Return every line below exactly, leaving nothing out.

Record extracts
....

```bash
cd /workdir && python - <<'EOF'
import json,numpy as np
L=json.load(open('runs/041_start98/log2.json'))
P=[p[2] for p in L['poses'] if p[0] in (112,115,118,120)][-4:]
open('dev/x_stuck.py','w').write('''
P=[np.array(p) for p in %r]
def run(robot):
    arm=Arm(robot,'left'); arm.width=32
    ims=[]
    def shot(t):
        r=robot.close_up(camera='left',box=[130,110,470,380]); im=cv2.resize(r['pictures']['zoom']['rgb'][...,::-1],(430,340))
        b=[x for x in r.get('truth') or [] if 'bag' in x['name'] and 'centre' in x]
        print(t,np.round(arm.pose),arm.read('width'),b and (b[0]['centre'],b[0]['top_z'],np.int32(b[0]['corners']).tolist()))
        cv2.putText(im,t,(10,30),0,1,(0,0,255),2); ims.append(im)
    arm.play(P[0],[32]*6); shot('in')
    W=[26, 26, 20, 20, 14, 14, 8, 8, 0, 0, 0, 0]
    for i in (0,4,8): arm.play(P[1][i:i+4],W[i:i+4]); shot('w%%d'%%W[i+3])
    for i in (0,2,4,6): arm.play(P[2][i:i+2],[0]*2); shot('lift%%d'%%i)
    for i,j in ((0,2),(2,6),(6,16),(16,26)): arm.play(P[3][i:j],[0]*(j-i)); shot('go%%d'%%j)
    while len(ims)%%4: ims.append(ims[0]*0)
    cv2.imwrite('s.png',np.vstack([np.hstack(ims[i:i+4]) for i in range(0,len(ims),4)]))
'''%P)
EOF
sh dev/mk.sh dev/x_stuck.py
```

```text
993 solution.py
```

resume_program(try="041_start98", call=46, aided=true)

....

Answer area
```bash
cd /workdir && python - <<'EOF'
import json,numpy as np
L=json.load(open('runs/041_start98/log2.json'))
P=[p[2] for p in L['poses'] if p[0] in (112,115,118,120)][-4:]
open('dev/x_stuck.py','w').write('''
P=[np.array(p) for p in %r]
def run(robot):
    arm=Arm(robot,'left'); arm.width=32
    ims=[]
    def shot(t):
        r=robot.close_up(camera='left',box=[130,110,470,380]); im=cv2.resize(r['pictures']['zoom']['rgb'][...,::-1],(430,340))
        b=[x for x in r.get('truth') or [] if 'bag' in x['name'] and 'centre' in x]
        print(t,np.round(arm.pose),arm.read('width'),b and (b[0]['centre'],b[0]['top_z'],np.int32(b[0]['corners']).tolist()))
        cv2.putText(im,t,(10,30),0,1,(0,0,255),2); ims.append(im)
    arm.play(P[0],[32]*6); shot('in')
    W=[26, 26, 20, 20, 14, 14, 8, 8, 0, 0, 0, 0]
    for i in (0,4,8): arm.play(P[1][i:i+4],W[i:i+4]); shot('w%%d'%%W[i+3])
    for i in (0,2,4,6): arm.play(P[2][i:i+2],[0]*2); shot('lift%%d'%%i)
    for i,j in ((0,2),(2,6),(6,16),(16,26)): arm.play(P[3][i:j],[0]*(j-i)); shot('go%%d'%%j)
    while len(ims)%%4: ims.append(ims[0]*0)
    cv2.imwrite('s.png',np.vstack([np.hstack(ims[i:i+4]) for i in range(0,len(ims),4)]))
'''%P)
EOF
sh dev/mk.sh dev/x_stuck.py
```

```text
993 solution.py
```

resume_program(try="041_start98", call=46, aided=true)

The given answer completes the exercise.